Franklin spent his final night on Craven Street. The last of his books, papers, and scientific instruments packed, he caught the post coach for Portsmouth on March 21. Beyond the political turmoil, two personal matters gnawed at him as he rolled through Surrey on a route similar to that taken by the king to the dockyards twenty-one months earlier. In New Jersey, Governor William Franklin, the great man’s son, seemed intent on remaining loyal to the Crown. “You, who are a thorough courtier,” Franklin wrote in a letter, “see everything with government eyes.” And in Philadelphia, his common-law wife of forty-four years, Deborah, had died in December after a long decline. Although a faithful correspondent, Franklin had not seen her in a decade. Regret and perhaps guilt dogged him up the gangplank onto the Pennsylvania Packet, moored along the Portsmouth waterfront.
Franklin never went to sea without vowing never to go again. Yet here he was in his seventieth year, a large man in a small cabin on a small ship. He had resolved to stay busy during the passage, scrutinizing the heavens with his telescope and frequently measuring ocean temperatures with a thermometer suspended on a long rope, as part of his perpetual study of the Gulf Stream. He promptly started a letter to William, which began, “Dear Son” and grew to twenty thousand words on 250 foolscap pages, as it became a detailed account of his failed diplomacy in Britain. That failure had taught him lessons in patience, tact, intrigue, and power—lessons that would prove useful, since his best days as a diplomat, perhaps the greatest America ever produced, still lay ahead of him.
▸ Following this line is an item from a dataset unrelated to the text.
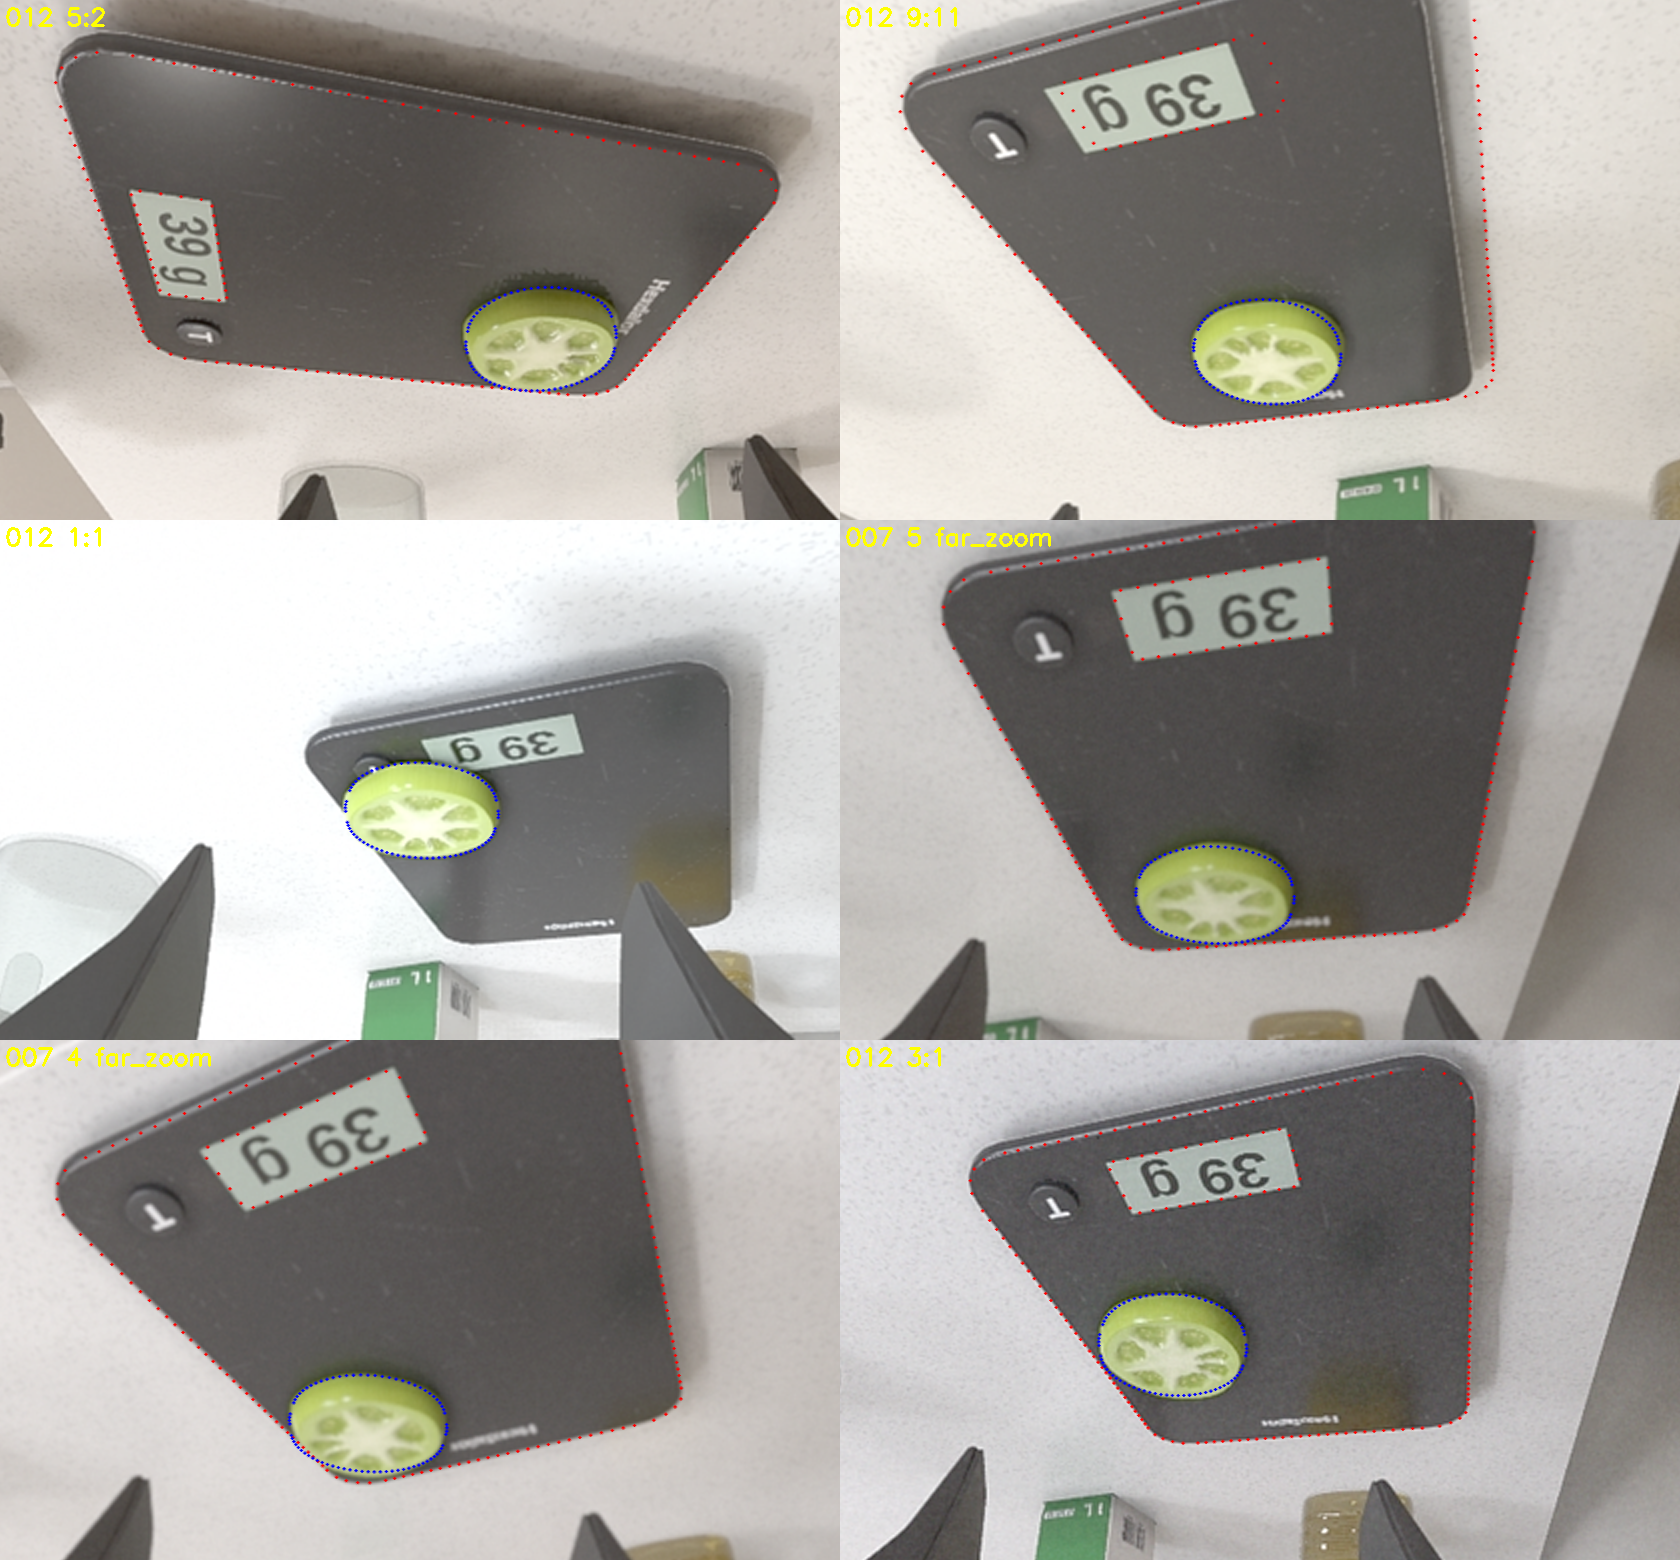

The bells of Philadelphia would ring for joy upon his arrival six weeks hence. The man who had felt “like a thing out of place” would find his rightful place. Among the slurs hurled at him in the Cockpit was the accusation of being a “true incendiary.” That much was certain, as befitted the American Prometheus. He was the best of his breed, this kite flier, this almanac maker, this lightning tamer. The Pennsylvania Packet shrugged off her moorings and crowded on sail, bearing him home, where he belonged.